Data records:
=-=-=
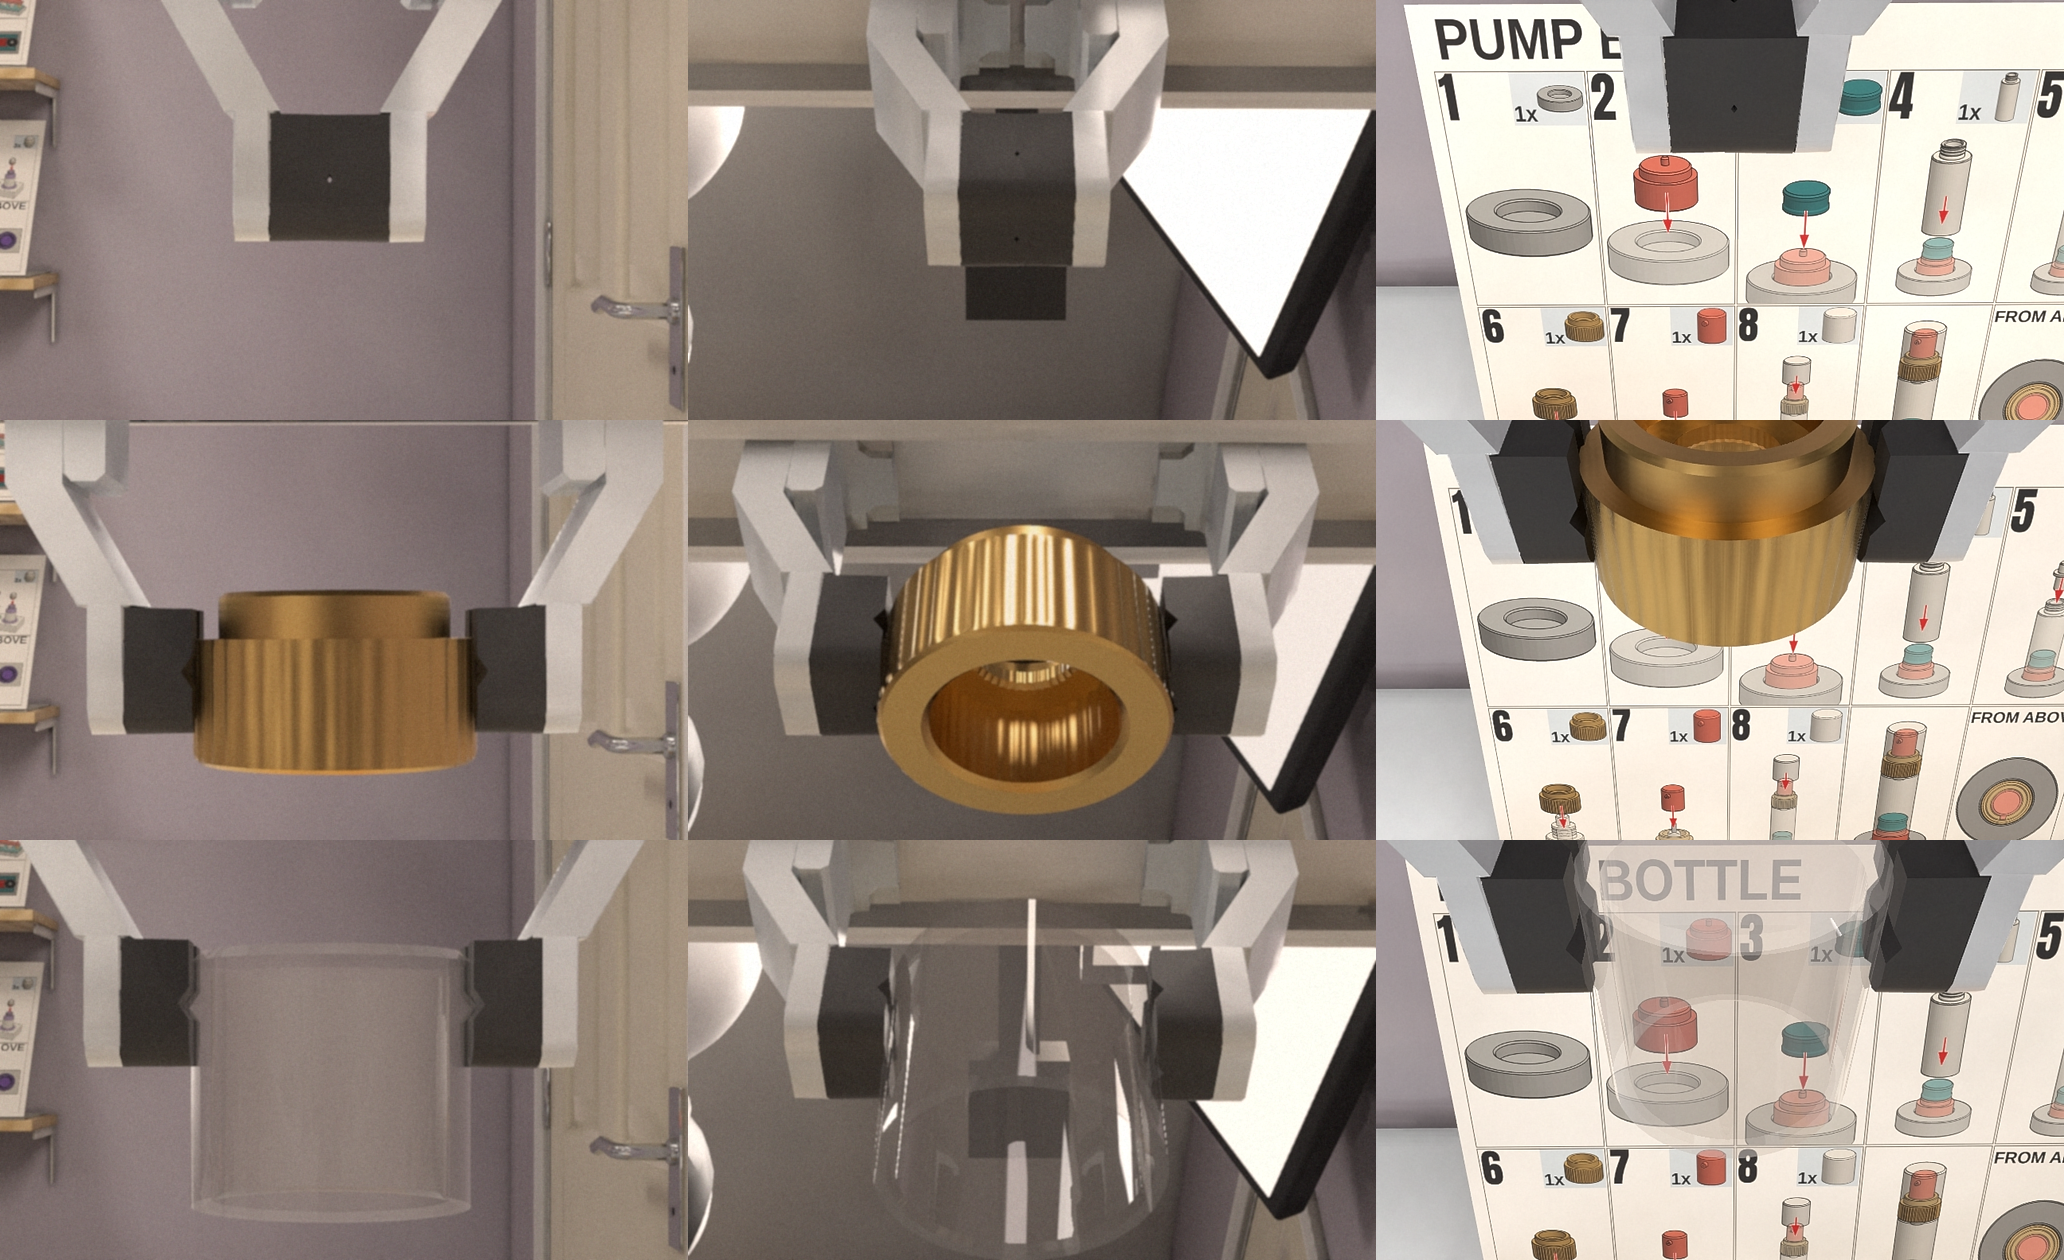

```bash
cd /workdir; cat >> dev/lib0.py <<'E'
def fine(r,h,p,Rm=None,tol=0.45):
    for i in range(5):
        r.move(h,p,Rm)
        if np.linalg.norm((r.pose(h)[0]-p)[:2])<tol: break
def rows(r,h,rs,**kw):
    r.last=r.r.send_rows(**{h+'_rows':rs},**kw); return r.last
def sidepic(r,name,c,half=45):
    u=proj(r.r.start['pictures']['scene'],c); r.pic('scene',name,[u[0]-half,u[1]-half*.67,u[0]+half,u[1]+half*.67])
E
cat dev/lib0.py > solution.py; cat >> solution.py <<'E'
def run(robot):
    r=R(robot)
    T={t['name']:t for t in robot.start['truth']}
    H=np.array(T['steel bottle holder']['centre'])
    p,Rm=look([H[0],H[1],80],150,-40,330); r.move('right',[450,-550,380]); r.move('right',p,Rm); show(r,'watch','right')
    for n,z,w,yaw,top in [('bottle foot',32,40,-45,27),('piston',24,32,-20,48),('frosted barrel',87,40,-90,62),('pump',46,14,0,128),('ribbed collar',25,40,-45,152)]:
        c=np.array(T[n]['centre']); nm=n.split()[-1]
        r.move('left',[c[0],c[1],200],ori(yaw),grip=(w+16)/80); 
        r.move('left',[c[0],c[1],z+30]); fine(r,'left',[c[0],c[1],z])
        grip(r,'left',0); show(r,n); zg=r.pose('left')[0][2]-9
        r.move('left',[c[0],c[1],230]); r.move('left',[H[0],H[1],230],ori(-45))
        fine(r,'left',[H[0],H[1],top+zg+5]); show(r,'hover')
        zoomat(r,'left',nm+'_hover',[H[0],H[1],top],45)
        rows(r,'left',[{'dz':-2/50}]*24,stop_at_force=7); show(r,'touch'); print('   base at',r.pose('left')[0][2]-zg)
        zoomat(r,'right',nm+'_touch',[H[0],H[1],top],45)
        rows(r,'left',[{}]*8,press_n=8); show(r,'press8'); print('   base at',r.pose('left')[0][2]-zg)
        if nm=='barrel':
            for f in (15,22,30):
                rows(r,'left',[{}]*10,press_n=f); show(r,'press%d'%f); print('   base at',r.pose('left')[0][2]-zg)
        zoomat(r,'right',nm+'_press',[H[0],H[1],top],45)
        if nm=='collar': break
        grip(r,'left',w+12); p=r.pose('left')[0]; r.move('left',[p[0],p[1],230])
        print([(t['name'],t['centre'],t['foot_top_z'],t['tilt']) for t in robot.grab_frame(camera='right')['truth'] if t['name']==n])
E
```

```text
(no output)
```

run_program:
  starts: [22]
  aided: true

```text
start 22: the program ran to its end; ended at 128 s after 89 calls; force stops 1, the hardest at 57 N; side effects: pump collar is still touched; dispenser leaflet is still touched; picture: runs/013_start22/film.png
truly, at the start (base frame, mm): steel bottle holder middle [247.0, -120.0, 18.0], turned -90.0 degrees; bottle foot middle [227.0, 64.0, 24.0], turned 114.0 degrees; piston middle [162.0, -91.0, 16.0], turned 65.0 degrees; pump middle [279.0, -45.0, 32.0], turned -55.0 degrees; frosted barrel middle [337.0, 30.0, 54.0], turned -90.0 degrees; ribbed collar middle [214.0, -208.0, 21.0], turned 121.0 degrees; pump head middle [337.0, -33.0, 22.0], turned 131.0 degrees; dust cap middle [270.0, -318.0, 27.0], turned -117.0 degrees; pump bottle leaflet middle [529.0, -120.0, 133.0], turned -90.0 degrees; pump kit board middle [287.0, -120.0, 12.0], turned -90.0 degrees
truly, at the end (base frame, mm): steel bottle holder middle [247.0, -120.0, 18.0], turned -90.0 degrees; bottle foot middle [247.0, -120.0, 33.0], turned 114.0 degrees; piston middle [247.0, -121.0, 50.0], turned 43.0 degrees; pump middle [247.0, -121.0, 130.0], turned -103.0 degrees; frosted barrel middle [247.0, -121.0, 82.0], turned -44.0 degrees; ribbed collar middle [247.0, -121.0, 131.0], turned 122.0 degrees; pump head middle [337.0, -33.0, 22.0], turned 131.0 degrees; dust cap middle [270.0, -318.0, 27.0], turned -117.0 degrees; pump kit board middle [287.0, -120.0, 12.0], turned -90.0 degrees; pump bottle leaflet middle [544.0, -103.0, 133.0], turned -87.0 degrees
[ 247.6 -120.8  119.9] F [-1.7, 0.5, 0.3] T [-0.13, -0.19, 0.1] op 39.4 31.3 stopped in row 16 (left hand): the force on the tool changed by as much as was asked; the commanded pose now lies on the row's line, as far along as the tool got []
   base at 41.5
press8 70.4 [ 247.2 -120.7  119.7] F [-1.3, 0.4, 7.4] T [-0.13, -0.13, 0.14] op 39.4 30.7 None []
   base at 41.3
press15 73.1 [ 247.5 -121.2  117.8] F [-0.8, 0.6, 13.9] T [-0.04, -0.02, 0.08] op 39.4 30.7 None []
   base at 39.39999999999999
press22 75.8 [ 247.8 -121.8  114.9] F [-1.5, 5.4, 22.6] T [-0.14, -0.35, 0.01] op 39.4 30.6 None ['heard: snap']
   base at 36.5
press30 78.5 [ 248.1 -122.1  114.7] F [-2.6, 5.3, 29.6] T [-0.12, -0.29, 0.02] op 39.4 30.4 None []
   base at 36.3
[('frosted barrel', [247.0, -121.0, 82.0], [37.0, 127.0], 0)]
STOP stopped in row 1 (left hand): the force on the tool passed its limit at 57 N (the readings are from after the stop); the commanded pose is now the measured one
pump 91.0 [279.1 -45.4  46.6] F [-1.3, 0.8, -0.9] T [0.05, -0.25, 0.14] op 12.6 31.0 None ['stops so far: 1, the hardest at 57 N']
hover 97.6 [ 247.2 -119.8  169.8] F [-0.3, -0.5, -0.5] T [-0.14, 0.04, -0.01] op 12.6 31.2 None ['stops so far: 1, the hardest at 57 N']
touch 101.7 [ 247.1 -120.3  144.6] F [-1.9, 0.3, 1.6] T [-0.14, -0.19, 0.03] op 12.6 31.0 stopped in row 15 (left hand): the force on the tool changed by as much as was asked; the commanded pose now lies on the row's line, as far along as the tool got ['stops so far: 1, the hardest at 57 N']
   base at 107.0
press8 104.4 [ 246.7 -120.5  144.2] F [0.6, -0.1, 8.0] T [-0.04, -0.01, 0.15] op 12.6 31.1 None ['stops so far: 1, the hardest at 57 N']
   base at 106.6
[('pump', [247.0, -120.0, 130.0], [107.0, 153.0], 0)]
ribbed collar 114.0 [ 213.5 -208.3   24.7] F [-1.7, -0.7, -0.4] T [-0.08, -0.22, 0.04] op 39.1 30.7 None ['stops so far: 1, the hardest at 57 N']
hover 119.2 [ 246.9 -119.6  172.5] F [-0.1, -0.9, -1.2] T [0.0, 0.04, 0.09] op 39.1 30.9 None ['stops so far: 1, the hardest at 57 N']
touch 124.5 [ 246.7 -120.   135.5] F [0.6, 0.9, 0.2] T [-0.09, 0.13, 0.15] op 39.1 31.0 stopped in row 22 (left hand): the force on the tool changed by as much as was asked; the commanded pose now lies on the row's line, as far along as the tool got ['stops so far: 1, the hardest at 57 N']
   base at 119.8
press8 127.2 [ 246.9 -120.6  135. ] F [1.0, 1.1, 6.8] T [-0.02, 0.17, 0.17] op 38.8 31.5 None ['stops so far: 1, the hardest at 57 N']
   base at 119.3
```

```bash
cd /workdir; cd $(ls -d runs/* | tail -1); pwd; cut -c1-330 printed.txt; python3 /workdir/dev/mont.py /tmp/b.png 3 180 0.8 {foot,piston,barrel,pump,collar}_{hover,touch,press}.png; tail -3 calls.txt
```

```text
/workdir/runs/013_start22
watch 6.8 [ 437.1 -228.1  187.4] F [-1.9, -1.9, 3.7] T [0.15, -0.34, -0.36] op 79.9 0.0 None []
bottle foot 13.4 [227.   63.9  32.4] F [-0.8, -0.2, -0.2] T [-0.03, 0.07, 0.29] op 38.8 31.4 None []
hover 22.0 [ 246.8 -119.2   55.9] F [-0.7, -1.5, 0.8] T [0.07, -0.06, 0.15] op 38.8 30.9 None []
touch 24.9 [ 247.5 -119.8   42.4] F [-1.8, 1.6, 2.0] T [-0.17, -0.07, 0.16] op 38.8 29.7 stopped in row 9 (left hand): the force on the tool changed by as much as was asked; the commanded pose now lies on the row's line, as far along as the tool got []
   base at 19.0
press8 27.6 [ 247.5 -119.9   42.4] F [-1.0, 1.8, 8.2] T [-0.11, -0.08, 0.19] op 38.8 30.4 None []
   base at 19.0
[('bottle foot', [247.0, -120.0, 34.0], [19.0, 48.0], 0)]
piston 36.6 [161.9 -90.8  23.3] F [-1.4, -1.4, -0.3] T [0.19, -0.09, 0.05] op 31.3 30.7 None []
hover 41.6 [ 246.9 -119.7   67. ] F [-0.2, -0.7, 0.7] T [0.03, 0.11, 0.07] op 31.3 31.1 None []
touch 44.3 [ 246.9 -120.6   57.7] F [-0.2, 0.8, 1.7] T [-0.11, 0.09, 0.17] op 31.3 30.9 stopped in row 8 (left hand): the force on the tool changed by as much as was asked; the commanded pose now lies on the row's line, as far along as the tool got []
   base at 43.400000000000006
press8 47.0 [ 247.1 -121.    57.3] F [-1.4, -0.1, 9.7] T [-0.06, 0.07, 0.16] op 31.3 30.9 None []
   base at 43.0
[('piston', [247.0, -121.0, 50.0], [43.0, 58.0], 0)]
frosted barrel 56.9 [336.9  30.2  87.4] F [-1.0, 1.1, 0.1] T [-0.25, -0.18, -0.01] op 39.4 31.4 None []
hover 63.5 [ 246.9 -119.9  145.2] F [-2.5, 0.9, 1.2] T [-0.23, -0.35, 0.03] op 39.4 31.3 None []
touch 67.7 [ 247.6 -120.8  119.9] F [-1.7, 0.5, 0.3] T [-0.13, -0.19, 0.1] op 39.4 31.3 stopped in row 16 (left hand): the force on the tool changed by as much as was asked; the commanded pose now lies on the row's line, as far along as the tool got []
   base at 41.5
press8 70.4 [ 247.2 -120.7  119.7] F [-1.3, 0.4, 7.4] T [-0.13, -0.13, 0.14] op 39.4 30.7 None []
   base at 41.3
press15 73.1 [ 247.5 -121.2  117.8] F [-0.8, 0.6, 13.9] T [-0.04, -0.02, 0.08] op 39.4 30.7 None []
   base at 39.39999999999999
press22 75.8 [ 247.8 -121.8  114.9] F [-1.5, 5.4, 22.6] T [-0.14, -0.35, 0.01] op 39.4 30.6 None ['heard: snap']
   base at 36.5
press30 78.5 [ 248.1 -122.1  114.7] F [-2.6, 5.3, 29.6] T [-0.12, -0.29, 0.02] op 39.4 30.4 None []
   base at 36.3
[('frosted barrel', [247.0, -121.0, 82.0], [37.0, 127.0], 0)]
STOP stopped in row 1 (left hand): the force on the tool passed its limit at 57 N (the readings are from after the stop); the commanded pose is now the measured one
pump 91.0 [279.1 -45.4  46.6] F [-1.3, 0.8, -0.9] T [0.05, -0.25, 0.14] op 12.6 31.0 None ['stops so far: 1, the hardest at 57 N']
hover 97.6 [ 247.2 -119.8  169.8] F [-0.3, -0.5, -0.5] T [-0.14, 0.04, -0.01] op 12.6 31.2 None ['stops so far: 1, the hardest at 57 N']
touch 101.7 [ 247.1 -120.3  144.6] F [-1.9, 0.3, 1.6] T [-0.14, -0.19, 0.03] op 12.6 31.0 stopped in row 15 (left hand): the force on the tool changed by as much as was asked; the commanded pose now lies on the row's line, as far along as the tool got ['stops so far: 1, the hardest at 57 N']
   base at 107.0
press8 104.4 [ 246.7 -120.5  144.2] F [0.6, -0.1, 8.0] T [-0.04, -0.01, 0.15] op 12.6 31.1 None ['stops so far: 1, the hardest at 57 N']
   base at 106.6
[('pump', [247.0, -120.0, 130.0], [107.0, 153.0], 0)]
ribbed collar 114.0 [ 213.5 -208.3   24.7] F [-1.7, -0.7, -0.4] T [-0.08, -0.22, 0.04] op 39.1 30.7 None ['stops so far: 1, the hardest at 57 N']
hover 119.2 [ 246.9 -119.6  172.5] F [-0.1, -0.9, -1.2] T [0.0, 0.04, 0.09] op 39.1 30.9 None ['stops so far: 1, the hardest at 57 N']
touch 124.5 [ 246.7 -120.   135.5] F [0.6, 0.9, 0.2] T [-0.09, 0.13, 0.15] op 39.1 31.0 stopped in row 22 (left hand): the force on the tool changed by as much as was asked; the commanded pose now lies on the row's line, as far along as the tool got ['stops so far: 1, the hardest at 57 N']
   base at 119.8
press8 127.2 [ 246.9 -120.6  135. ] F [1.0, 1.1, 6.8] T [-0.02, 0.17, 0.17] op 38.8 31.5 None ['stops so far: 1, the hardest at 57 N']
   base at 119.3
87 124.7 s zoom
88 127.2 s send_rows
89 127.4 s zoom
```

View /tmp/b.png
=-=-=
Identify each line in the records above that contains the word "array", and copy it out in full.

    H=np.array(T['steel bottle holder']['centre'])
        c=np.array(T[n]['centre']); nm=n.split()[-1]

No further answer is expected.